Meski demikian, menurut Irman, sebagian teman jurusannya ada juga yang tidak bisa bahasa Inggris. Mereka mengalami kesulitan yang sama dengannya. Oleh karena itu ia mengajak orang-orang yang tidak bisa bahasa Inggris tersebut untuk bergabung dengan dirinya dan mencari orang yang bisa mengajarkan mereka bahasa Inggris.
Anak ketiga dari pasangan Ayah dan Ibu bernama Pemikat dan Meranting Sanggu ini mengaku dialah orang pertama dan satu satunya dari Suku Anak Dalam Taman Nasional Bukit Duabelas yang duduk di bangku kuliah. Sementara temannya yang lain hanya sampai SD dan SMP.
Oleh karena Irman berharap pemerintah mendukung pendidikan bagi Orang Rimba di Taman Nasional Bukit Duabelas, Jambi. Ia juga berharap, ketika lulus nanti pemerintah mendorongnya untuk bisa mengajar Orang Rimba.

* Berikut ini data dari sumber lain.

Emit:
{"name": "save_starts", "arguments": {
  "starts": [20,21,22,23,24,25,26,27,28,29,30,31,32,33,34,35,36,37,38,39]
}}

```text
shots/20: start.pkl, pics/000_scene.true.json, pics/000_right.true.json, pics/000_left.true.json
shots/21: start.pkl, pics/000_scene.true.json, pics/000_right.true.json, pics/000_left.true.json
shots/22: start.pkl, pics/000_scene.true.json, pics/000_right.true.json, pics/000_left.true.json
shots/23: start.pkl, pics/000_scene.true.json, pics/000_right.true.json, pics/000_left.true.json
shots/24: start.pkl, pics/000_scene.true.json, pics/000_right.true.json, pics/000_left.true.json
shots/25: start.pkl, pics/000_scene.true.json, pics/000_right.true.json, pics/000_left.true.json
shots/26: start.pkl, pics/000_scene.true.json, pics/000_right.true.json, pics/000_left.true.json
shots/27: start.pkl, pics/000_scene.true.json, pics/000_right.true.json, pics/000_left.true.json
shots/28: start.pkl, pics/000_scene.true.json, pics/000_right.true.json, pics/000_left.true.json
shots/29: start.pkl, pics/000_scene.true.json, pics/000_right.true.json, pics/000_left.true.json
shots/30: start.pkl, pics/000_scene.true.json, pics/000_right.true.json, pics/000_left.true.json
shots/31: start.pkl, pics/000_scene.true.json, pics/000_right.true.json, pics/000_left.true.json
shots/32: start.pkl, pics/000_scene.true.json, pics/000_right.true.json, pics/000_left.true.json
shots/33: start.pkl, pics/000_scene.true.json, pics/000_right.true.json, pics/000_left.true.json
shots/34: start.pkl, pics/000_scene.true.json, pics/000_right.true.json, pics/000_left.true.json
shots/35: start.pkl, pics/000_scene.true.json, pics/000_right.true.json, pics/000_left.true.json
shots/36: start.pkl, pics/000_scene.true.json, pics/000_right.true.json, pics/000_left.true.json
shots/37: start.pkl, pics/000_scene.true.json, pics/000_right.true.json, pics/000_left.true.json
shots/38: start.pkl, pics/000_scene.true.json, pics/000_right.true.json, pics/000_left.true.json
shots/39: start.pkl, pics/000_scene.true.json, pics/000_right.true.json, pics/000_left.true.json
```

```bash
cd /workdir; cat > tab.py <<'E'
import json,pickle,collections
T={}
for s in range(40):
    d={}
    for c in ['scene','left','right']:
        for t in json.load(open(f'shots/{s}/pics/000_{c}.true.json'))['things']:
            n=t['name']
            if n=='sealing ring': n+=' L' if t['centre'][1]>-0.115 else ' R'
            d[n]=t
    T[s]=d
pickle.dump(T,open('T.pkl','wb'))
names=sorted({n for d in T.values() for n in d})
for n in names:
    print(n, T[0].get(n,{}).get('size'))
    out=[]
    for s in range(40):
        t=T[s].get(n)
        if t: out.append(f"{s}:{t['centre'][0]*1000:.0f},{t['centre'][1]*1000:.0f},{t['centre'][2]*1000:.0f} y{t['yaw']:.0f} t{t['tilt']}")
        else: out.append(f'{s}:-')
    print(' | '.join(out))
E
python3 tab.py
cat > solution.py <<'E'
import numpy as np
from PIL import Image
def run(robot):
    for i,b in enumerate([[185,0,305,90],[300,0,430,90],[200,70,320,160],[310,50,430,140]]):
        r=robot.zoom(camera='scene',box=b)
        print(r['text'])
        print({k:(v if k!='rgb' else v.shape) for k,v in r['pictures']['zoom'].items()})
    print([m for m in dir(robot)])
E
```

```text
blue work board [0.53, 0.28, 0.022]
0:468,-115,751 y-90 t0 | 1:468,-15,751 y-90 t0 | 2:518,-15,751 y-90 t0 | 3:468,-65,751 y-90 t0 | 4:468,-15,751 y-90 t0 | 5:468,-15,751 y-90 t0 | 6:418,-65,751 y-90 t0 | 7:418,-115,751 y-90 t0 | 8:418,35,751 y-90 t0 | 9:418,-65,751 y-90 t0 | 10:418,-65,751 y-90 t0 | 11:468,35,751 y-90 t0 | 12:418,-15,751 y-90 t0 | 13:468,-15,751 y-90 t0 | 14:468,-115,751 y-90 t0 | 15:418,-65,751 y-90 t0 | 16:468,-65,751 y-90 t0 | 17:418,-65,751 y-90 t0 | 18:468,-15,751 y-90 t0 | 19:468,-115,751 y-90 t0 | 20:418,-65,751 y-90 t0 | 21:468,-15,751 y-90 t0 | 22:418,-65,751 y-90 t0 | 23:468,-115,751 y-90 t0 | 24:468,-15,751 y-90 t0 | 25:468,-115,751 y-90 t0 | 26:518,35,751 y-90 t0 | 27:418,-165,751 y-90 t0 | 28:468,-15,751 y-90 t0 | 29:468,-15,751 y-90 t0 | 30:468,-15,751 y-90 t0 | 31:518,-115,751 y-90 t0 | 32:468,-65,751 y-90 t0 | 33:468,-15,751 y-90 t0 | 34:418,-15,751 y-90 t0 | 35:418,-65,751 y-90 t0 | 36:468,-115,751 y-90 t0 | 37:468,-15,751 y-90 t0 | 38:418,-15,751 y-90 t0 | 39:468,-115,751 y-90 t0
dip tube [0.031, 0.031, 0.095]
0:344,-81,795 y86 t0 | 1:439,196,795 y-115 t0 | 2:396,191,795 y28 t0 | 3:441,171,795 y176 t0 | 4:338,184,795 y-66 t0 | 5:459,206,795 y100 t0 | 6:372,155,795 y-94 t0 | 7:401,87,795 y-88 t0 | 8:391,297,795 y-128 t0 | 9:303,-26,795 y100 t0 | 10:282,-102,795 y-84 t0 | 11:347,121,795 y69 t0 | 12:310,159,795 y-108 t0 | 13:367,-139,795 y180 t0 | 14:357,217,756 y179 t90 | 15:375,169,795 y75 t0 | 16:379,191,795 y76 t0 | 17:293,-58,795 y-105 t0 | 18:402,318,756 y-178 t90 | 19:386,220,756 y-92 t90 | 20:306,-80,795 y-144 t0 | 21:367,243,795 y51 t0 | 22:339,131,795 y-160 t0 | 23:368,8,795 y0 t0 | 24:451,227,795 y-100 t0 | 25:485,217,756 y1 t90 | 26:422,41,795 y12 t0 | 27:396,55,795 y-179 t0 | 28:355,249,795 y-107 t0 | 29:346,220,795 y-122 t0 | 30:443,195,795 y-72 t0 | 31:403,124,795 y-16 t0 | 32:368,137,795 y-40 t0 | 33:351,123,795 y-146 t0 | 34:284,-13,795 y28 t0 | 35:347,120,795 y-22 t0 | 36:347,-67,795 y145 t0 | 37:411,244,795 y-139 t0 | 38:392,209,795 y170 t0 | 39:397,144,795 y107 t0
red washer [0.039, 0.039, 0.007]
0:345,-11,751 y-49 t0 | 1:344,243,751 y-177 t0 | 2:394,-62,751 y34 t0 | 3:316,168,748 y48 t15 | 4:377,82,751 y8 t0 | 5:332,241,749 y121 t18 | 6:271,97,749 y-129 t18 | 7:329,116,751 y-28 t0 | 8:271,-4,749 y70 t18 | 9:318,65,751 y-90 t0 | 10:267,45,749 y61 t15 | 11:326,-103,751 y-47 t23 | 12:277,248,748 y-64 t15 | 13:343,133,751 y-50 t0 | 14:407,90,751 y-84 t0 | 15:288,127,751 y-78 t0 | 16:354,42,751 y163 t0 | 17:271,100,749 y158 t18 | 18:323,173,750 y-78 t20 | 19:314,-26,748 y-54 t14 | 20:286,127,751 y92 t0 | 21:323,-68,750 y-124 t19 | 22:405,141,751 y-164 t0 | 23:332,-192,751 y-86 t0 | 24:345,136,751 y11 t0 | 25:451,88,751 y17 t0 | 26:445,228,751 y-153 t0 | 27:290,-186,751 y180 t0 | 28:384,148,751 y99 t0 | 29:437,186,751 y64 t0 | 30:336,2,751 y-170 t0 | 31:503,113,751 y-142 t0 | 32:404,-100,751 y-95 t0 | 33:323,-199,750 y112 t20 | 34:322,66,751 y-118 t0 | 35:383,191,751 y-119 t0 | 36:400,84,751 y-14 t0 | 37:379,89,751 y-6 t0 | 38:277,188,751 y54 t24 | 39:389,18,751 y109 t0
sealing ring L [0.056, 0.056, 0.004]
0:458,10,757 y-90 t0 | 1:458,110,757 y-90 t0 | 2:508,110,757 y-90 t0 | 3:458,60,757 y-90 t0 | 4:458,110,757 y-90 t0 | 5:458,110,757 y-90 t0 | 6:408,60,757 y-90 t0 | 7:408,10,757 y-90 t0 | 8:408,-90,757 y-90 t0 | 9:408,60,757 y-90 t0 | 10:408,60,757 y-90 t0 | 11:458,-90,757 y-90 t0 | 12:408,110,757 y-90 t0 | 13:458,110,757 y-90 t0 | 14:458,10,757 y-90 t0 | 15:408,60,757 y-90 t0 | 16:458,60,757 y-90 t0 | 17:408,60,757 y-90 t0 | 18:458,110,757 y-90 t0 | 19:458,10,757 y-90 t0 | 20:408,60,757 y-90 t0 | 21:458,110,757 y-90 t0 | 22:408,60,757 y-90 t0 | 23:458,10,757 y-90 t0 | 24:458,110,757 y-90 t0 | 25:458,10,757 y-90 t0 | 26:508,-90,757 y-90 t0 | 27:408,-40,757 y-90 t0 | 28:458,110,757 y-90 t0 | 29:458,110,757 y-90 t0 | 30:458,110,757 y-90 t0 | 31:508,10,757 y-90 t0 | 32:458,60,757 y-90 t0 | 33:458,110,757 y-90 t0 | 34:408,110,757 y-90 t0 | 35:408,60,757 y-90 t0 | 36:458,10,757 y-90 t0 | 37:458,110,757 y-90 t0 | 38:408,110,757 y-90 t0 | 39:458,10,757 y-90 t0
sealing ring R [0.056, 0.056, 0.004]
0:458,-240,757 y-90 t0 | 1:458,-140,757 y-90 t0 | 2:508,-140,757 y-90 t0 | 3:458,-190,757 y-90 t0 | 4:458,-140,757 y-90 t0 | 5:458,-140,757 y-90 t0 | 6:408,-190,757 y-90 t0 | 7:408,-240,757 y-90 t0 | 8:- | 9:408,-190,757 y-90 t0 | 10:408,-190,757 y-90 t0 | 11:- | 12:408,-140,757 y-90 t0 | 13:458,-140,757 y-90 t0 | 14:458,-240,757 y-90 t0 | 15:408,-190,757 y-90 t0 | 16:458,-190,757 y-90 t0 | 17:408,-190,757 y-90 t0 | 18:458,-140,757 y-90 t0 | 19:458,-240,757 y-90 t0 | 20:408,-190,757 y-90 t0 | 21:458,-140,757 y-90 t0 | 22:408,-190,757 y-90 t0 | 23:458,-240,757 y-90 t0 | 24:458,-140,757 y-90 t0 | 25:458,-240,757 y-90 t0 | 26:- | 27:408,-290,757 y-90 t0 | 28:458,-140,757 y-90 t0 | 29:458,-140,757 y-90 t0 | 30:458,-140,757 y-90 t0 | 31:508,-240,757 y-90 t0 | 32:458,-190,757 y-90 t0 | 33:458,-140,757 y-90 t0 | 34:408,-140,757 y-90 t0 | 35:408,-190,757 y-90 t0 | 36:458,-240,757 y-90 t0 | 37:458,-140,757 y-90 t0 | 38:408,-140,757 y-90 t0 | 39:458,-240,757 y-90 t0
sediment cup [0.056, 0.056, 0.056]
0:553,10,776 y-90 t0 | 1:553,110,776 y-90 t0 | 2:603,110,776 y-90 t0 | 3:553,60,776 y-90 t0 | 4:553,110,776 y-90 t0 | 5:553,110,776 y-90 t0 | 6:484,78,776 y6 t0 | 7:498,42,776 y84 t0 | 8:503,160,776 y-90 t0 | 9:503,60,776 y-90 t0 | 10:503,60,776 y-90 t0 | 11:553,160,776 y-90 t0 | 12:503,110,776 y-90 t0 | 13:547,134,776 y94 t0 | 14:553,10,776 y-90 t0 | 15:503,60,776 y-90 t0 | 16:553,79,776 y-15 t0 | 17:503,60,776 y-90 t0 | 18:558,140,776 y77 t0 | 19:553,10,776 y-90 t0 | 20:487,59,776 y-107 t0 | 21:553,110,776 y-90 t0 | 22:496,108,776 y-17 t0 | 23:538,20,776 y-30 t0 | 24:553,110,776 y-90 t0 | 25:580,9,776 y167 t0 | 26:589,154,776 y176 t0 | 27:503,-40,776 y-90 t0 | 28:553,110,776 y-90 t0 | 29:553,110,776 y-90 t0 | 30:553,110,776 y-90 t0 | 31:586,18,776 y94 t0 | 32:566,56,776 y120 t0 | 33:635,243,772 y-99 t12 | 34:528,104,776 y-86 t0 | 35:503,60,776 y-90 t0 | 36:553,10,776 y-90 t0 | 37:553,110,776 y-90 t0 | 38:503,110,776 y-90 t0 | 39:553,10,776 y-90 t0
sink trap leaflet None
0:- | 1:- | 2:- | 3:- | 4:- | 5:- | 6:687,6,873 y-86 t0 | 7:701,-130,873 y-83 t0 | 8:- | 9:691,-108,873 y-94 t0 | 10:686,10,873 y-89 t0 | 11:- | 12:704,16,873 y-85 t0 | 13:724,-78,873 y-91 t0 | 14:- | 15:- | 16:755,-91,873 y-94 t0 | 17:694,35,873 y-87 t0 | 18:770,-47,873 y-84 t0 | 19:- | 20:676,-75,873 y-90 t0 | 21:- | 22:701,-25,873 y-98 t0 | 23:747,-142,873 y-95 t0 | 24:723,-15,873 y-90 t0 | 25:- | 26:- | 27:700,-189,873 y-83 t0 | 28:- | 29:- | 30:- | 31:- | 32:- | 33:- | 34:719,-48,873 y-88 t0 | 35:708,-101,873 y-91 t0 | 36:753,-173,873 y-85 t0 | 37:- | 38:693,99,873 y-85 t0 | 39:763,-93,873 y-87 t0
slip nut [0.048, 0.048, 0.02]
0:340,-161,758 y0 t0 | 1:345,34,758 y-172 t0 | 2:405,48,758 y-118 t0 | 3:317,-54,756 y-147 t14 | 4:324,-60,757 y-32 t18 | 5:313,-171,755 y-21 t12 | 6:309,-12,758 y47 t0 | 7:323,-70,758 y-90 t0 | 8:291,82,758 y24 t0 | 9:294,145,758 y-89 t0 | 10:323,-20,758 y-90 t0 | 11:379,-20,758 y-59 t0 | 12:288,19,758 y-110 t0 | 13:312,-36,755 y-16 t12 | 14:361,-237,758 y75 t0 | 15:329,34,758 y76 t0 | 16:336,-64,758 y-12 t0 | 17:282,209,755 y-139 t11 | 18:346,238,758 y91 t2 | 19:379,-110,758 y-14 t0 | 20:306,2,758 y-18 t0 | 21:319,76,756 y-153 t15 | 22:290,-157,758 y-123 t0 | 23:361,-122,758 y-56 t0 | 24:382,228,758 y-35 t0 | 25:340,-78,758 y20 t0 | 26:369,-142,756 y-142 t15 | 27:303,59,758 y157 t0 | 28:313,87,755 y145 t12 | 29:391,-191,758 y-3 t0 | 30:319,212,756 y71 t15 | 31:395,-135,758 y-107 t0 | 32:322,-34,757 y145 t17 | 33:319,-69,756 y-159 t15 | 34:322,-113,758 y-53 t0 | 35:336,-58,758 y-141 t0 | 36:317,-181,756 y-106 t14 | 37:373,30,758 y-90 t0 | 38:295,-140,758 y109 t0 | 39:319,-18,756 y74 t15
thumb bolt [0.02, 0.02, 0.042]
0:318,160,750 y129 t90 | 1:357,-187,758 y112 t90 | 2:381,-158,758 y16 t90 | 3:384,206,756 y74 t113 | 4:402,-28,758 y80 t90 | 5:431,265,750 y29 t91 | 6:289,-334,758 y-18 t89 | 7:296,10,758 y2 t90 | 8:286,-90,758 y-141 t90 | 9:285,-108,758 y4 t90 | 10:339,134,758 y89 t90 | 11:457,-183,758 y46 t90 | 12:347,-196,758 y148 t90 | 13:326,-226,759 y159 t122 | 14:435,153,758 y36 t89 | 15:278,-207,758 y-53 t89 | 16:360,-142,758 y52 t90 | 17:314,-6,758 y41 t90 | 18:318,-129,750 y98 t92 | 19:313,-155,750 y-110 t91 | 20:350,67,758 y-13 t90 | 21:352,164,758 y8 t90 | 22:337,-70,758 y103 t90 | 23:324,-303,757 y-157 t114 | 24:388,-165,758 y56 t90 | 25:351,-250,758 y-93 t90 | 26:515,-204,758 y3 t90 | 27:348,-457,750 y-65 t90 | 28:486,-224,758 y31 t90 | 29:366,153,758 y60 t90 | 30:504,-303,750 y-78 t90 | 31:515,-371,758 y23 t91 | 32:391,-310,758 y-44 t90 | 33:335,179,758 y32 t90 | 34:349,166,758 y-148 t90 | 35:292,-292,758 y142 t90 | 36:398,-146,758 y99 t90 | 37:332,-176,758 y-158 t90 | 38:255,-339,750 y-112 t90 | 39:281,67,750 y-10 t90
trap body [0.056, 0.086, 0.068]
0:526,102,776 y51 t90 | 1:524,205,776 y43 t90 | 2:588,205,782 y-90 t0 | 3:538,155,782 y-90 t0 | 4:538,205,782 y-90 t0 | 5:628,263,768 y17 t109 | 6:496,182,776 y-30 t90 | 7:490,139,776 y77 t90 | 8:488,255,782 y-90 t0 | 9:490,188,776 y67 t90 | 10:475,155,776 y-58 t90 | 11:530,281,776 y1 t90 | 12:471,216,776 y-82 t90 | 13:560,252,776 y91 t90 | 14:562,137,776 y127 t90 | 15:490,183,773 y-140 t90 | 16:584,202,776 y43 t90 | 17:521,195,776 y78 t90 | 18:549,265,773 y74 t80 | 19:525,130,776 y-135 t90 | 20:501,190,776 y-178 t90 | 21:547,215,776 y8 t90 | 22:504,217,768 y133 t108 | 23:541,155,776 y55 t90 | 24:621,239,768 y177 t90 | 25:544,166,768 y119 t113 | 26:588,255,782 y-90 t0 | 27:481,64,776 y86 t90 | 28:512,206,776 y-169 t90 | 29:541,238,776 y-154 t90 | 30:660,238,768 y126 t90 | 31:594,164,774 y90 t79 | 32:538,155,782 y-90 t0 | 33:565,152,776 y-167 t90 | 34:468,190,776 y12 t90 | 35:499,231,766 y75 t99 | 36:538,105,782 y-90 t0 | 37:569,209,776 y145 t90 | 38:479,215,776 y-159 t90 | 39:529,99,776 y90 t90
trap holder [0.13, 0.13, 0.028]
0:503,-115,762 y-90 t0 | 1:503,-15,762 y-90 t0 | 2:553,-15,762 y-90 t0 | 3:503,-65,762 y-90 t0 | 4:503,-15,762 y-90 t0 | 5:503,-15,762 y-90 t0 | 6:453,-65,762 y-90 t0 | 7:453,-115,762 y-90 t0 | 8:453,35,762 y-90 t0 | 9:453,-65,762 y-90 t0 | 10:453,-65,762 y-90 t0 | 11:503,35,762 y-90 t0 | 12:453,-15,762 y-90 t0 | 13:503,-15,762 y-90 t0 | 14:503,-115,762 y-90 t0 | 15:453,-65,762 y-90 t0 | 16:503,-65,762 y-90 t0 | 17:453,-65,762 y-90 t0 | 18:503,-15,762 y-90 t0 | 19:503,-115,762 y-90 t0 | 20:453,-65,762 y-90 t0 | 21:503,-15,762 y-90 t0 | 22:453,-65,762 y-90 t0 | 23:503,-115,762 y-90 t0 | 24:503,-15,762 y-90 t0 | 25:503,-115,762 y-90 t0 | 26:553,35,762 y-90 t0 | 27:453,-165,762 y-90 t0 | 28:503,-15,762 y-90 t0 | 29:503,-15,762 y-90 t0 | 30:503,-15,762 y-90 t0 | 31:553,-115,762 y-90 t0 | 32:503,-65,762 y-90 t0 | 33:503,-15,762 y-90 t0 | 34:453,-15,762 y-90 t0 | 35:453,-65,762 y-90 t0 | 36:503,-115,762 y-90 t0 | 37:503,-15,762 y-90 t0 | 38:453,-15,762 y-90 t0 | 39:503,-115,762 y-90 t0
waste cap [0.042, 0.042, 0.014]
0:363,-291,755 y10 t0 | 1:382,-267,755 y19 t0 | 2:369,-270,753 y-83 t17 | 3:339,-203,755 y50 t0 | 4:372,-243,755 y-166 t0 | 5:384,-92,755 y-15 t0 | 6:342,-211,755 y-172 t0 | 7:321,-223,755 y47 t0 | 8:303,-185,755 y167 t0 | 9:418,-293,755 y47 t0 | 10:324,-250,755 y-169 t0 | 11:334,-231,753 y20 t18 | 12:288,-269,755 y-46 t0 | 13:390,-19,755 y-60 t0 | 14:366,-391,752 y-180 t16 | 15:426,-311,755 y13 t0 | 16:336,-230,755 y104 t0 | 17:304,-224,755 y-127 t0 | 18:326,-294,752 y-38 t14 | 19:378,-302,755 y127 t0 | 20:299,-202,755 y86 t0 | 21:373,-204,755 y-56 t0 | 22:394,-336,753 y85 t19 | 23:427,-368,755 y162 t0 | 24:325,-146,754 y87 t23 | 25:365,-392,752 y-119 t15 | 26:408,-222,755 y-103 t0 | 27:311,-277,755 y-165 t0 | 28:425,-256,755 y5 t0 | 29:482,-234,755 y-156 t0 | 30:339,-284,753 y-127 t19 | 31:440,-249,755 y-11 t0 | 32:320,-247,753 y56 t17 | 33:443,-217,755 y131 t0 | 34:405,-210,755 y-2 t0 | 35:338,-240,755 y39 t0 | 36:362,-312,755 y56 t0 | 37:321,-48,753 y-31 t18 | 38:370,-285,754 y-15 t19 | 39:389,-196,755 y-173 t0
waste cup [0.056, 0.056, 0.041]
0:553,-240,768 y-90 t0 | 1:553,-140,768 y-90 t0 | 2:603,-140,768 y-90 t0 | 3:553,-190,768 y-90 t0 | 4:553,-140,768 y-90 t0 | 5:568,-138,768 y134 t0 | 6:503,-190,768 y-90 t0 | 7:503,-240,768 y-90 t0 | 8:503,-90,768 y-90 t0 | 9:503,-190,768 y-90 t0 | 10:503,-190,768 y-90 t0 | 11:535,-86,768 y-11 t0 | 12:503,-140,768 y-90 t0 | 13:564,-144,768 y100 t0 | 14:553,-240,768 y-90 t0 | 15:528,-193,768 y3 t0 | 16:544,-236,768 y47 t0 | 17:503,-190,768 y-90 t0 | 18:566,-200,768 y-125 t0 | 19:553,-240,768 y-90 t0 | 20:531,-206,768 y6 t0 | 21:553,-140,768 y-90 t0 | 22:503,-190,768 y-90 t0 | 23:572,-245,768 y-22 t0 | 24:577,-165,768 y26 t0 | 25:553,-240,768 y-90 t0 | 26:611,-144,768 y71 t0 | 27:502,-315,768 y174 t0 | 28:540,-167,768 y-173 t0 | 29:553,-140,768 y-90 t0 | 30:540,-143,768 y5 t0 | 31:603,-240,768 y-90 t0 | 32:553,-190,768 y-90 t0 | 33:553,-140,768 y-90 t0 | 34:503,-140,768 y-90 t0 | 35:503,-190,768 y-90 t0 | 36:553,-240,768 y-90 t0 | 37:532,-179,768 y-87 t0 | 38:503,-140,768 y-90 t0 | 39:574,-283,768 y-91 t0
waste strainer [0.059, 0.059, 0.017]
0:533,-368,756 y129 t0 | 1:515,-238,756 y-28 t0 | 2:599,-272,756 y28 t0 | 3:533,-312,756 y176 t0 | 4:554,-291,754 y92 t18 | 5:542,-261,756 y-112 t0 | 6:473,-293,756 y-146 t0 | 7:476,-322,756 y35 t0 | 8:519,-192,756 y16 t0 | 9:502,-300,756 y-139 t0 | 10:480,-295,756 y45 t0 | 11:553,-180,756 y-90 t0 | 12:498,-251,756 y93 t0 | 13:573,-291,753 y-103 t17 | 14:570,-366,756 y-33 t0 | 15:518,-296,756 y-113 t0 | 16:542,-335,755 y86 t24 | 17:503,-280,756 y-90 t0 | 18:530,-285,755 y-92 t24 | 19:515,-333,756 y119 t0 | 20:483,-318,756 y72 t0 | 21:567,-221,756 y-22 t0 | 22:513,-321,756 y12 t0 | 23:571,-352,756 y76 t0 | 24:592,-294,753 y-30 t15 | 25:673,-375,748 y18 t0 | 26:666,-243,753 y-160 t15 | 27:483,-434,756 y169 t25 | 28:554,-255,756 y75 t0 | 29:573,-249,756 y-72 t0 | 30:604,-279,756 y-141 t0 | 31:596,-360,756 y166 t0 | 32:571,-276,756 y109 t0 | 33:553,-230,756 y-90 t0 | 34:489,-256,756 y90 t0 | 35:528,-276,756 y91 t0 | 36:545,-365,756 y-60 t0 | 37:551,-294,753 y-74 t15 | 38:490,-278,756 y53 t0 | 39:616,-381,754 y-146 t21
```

“Saya ingin menjadi guru Orang Rimba. Saya merasakan waktu belajar dengan Butet dulu. Ketika itu saya dan teman-teman sayabelum bisa membaca an menulis. Dan sekarang saya merasakan teman saya sudah bisa membaca dan menulis,” jelas Irman.
Bagi Irman, saat ini yang terpenting bagi Orang Rimba adalah bisa membaca dan menulis. Walau pun mereka tidak sekolah, nantinya mereka bisa berjualan dan tahu harga barang yang dijualnya. Selain itu, bila nanti Orang Rimba keluar hutan, mereka juga tahu mana simpang A dan mana simpang B.[]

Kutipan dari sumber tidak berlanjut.